Dec 25 2014

Io Saturnalia

Seasons Greetings, Happy Holidays, Happy Festivus, Have a wonderful Winter Solstice, and Merry Christmas.

This is the time of year that many cultures in the northern hemisphere celebrate the return of the sun, celebrate family and life while facing the long dark of winter, and engage in superstitious rituals to help them survive the cold and hunger that mark that season. All of that is the real reason for the season.

In western culture the celebration has been largely “Christianized” into the holiday of Christmas, but the secular aspects of Christmas, from gift giving to the Christmas tree, all have non-Christian origins.

For me, though, it all doesn’t matter. It’s a great time of year to take a break from the usual grind and spend time with family and friends, reminding everyone how much we mean to each other. In the darkest part of the year (again, with apologies to my southern hemisphere friends) we spread a little light and warmth to those in our lives.

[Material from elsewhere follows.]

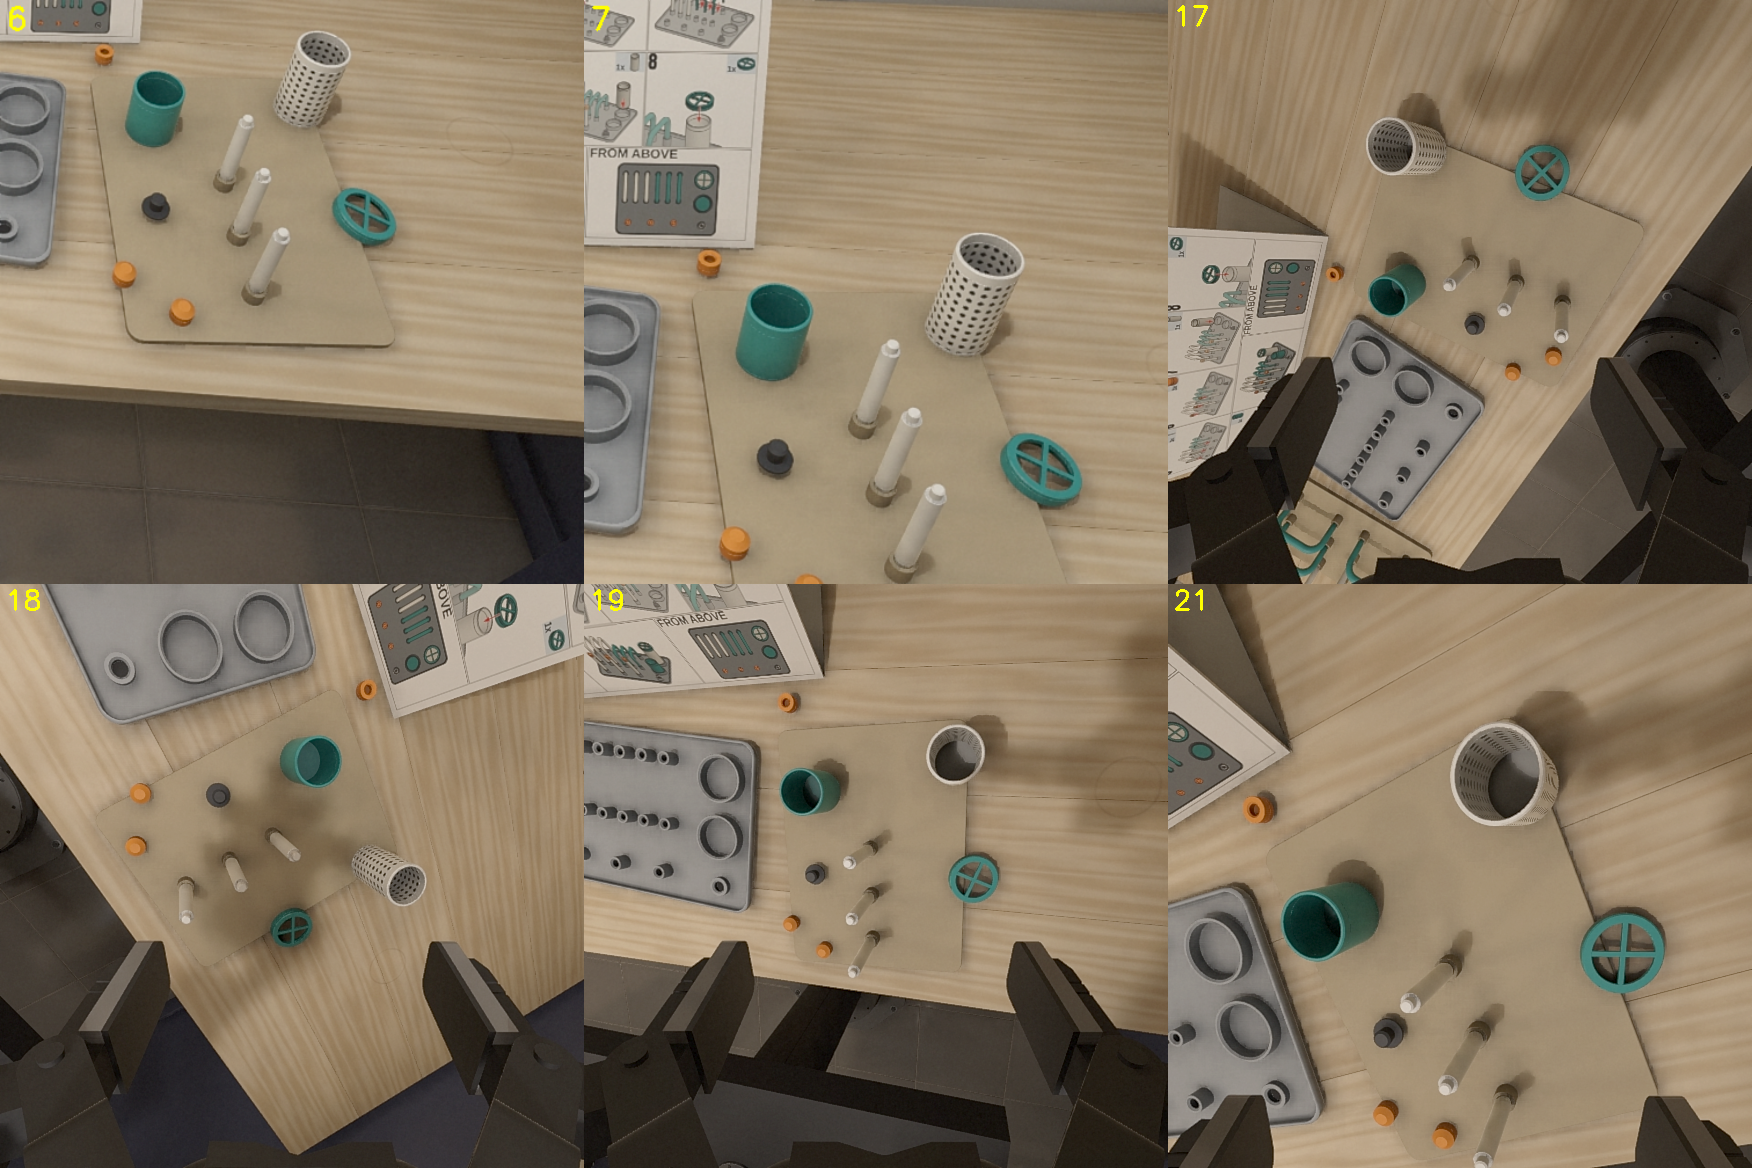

It doesn’t matter if we celebrate Saturnalia, like the Romans, or Christmas, or any other cultural version of the holiday. Many of our cultural traditions and language have religious or superstitious roots. We can enjoy the positive cultural aspects of such things without adhering to the supernatural beliefs in which they have been embedded.

Tim Minchin says it best in his song White Wine in the Sun. Yes, Christmas is a flawed holiday, but so what. It’s still nice.

George Hrab expresses the same sentiment in his song, I Don’t Believe in Christmas (but I love it anyway).

What these songs are expressing is something that skeptics and atheists sometimes struggle with, both in their own feelings and the way they are perceived by others. We reject superstition and supernaturalism. The lyrics of some popular Christmas songs don’t express our beliefs (as Tim Minchin says, they can be “dodgy”). But we do identify with the feelings – we love the feeling of family, community, giving, and celebrating what all that means in our lives.

So what do we do? I know many non-believers who are conflicted, and search for secular means of celebrating the holiday, which is fine. I don’t feel the need to purge the holiday of all its superstitious trappings, however. It’s part of our history.

Every culture has turned the mid-winter festival into what they want and what they need, transforming it to fit their cultural narrative. Secularists can do the same. The core of the holiday is always the same – a celebration of the best aspects of being human.

So Merry Christmas, everyone. Now stop reading this blog and go spend some time with the people you care about.